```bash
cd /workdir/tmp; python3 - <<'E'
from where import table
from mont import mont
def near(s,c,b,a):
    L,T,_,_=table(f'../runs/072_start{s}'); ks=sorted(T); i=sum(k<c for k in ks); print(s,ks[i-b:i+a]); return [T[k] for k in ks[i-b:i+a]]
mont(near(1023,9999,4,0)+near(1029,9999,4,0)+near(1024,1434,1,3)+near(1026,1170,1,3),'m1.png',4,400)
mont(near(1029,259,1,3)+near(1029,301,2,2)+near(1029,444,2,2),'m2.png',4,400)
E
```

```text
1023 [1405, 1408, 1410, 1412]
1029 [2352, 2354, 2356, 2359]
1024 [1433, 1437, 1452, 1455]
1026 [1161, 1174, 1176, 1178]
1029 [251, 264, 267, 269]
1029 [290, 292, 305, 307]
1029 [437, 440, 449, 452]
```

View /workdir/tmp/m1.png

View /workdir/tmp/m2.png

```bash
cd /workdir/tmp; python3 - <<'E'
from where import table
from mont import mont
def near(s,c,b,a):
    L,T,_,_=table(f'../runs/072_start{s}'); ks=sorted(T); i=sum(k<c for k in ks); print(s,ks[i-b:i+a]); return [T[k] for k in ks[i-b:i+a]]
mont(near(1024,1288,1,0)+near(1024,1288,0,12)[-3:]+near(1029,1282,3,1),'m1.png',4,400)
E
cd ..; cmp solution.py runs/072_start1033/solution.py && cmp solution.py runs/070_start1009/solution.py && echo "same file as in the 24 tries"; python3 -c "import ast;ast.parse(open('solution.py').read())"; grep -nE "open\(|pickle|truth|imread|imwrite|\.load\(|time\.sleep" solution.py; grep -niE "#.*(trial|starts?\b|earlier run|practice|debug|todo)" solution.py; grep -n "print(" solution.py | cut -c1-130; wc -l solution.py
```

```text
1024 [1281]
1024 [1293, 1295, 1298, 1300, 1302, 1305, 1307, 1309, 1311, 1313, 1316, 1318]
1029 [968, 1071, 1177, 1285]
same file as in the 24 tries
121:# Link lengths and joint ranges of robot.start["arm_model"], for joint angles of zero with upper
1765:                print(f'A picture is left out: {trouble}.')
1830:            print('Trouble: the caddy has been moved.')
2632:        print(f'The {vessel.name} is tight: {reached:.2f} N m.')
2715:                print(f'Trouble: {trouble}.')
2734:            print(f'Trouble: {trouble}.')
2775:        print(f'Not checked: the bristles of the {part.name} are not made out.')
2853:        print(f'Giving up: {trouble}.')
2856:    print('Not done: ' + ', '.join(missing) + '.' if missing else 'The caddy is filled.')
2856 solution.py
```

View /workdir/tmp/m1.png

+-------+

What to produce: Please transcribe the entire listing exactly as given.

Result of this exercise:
```bash
cd /workdir/tmp; python3 - <<'E'
from where import table
from mont import mont
def near(s,c,b,a):
    L,T,_,_=table(f'../runs/072_start{s}'); ks=sorted(T); i=sum(k<c for k in ks); print(s,ks[i-b:i+a]); return [T[k] for k in ks[i-b:i+a]]
mont(near(1023,9999,4,0)+near(1029,9999,4,0)+near(1024,1434,1,3)+near(1026,1170,1,3),'m1.png',4,400)
mont(near(1029,259,1,3)+near(1029,301,2,2)+near(1029,444,2,2),'m2.png',4,400)
E
```

```text
1023 [1405, 1408, 1410, 1412]
1029 [2352, 2354, 2356, 2359]
1024 [1433, 1437, 1452, 1455]
1026 [1161, 1174, 1176, 1178]
1029 [251, 264, 267, 269]
1029 [290, 292, 305, 307]
1029 [437, 440, 449, 452]
```

View /workdir/tmp/m1.png

View /workdir/tmp/m2.png

```bash
cd /workdir/tmp; python3 - <<'E'
from where import table
from mont import mont
def near(s,c,b,a):
    L,T,_,_=table(f'../runs/072_start{s}'); ks=sorted(T); i=sum(k<c for k in ks); print(s,ks[i-b:i+a]); return [T[k] for k in ks[i-b:i+a]]
mont(near(1024,1288,1,0)+near(1024,1288,0,12)[-3:]+near(1029,1282,3,1),'m1.png',4,400)
E
cd ..; cmp solution.py runs/072_start1033/solution.py && cmp solution.py runs/070_start1009/solution.py && echo "same file as in the 24 tries"; python3 -c "import ast;ast.parse(open('solution.py').read())"; grep -nE "open\(|pickle|truth|imread|imwrite|\.load\(|time\.sleep" solution.py; grep -niE "#.*(trial|starts?\b|earlier run|practice|debug|todo)" solution.py; grep -n "print(" solution.py | cut -c1-130; wc -l solution.py
```

```text
1024 [1281]
1024 [1293, 1295, 1298, 1300, 1302, 1305, 1307, 1309, 1311, 1313, 1316, 1318]
1029 [968, 1071, 1177, 1285]
same file as in the 24 tries
121:# Link lengths and joint ranges of robot.start["arm_model"], for joint angles of zero with upper
1765:                print(f'A picture is left out: {trouble}.')
1830:            print('Trouble: the caddy has been moved.')
2632:        print(f'The {vessel.name} is tight: {reached:.2f} N m.')
2715:                print(f'Trouble: {trouble}.')
2734:            print(f'Trouble: {trouble}.')
2775:        print(f'Not checked: the bristles of the {part.name} are not made out.')
2853:        print(f'Giving up: {trouble}.')
2856:    print('Not done: ' + ', '.join(missing) + '.' if missing else 'The caddy is filled.')
2856 solution.py
```

View /workdir/tmp/m1.png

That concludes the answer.